呵,披上人皮後,連說話都能模仿的惟妙惟肖。
「我不習慣燈光太暗的地方,上年紀視力不好,桌上那些白色小藥丸不知道是保健食品還是什麼,怕我一時不察看成其他的,屆時誤會周先生可就不好,我音樂素養不夠,實在欣賞不來今天的曲目,不過周先生想做點別的,我隨時奉陪。」
「在下林奉,是周先生的貼身秘書,陳先生您也看到了,現在是周先生放鬆休息的時間,不太適合談事情,不如等派對結束,再幫您做預約。」
秘書先生看起來也不是省油的燈,陳允輝不客氣,他也不會退讓。
「我難得來一次東一市,想單獨拜訪周老闆,周老闆不會不賞臉吧。」
陳允輝故意加重「單獨拜訪」這四個字,他沒想到自己為了老師真豁出去了,這麼不要臉的話都說得出口,雖然不見周毅君身影,但他肯定周毅君一定能聽見。

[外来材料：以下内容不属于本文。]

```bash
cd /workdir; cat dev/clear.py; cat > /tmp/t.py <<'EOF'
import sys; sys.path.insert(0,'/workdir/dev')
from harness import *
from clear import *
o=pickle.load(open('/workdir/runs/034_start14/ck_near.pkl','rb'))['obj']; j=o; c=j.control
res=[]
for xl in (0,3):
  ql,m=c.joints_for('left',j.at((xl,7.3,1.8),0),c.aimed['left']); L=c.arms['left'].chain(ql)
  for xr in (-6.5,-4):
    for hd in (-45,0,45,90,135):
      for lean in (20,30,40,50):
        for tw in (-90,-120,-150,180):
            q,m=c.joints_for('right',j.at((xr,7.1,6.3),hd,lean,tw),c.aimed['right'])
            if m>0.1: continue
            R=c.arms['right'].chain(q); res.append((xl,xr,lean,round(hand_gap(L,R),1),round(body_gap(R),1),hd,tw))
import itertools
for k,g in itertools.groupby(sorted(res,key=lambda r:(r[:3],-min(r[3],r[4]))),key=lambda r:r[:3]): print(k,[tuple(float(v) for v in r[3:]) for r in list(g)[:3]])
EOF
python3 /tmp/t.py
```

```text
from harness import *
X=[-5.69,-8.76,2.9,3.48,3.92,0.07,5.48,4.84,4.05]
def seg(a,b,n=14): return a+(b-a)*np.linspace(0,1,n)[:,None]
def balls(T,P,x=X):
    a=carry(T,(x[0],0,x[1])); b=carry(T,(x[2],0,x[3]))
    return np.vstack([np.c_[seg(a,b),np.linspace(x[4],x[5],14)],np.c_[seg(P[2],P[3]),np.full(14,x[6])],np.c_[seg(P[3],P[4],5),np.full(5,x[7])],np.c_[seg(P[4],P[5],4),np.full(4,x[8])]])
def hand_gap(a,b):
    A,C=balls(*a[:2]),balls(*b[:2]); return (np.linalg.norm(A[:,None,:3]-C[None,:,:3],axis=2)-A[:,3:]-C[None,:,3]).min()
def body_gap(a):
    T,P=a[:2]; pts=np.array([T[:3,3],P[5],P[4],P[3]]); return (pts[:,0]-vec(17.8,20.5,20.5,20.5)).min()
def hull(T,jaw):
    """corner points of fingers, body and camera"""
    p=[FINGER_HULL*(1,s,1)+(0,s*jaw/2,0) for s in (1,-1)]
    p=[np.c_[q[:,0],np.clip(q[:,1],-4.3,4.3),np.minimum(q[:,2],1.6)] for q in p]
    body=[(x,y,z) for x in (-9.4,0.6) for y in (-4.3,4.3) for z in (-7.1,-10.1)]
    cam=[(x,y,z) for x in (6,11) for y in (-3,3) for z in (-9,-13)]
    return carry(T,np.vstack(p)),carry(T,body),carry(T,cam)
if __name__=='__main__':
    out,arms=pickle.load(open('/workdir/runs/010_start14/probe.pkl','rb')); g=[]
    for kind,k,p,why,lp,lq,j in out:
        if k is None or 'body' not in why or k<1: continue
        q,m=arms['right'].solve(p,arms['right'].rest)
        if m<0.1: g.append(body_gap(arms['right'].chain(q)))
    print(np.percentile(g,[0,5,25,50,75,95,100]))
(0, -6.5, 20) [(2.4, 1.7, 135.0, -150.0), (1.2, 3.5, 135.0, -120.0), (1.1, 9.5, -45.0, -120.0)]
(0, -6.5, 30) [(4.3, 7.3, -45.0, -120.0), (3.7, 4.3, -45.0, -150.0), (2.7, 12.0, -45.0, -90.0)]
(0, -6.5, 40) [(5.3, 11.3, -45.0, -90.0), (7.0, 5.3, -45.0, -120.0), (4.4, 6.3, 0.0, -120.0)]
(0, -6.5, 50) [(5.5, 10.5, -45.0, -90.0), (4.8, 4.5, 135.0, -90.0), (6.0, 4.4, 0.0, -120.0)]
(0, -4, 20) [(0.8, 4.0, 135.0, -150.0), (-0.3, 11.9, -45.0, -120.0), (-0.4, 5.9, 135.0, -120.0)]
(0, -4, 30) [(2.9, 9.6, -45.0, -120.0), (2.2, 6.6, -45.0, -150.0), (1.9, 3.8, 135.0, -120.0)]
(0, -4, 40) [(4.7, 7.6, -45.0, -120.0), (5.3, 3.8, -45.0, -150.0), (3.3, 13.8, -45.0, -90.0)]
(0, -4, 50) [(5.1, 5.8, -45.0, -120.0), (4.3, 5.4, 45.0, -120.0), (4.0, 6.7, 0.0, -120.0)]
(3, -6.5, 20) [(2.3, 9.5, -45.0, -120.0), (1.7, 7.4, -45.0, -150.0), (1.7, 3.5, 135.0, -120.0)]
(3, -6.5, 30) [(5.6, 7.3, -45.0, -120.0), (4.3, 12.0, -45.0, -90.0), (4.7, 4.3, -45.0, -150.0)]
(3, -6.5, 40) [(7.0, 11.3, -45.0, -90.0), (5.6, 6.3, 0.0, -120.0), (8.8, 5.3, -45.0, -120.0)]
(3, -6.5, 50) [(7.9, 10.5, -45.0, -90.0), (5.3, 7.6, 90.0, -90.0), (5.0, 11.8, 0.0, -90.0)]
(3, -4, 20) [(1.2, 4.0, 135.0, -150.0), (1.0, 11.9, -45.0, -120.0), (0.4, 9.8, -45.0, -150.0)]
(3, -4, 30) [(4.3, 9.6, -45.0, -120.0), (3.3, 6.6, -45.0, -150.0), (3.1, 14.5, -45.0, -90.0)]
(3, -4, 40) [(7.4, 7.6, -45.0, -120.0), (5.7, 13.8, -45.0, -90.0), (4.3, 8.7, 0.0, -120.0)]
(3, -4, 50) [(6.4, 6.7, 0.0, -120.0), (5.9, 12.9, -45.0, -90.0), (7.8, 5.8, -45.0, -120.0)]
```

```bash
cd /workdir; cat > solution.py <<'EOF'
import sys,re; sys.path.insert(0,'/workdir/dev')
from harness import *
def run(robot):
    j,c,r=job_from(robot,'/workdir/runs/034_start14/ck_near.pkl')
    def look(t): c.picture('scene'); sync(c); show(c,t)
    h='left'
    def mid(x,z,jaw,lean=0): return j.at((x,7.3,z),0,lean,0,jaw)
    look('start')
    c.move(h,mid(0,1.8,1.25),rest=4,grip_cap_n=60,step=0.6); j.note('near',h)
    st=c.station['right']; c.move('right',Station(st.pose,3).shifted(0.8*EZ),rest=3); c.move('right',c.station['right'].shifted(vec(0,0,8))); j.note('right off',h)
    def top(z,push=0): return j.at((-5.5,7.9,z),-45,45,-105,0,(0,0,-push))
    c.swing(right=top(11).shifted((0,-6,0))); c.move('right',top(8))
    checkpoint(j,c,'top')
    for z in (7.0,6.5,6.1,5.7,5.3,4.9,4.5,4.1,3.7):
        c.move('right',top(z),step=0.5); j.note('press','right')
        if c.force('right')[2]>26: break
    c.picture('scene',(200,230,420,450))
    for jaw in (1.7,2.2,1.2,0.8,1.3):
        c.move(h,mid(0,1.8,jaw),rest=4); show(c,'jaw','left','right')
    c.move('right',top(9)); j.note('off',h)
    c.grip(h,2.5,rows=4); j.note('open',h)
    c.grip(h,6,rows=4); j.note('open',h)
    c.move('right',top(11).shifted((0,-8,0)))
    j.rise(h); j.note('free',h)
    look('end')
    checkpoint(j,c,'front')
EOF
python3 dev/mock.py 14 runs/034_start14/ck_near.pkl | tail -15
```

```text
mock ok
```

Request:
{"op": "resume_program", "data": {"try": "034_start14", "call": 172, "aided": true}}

秘書先生朝旁邊使了眼色,不知哪來兩名黑西裝大漢快速走近陳允輝,看起來是要將他強行押走,就在兩人的手即將要搭上他肩膀時,有個聲音出現。
「真掃興。」
聲音從人群中透出來,音量不大,但在場每個人都能聽得清清楚楚,原本圍繞成圈的人群紛紛讓道。
退開後,出現一個黑色長沙發,上有一個斜躺的身影,沙發附近擠滿各有千秋搶眼的男男女女,陳允輝不知該如何形容眼前看到的景象,波濤洶湧、衣不蔽體,短至大腿根的布料⋯⋯,只見周毅君好整以暇斜躺在眾人的簇擁之中,他拿著高腳香檳杯,手擺在隨意區起的膝蓋上,另一手摟住一個氣質乾淨,眉眼精緻,目測可以讓周毅君坐十年牢的小男孩。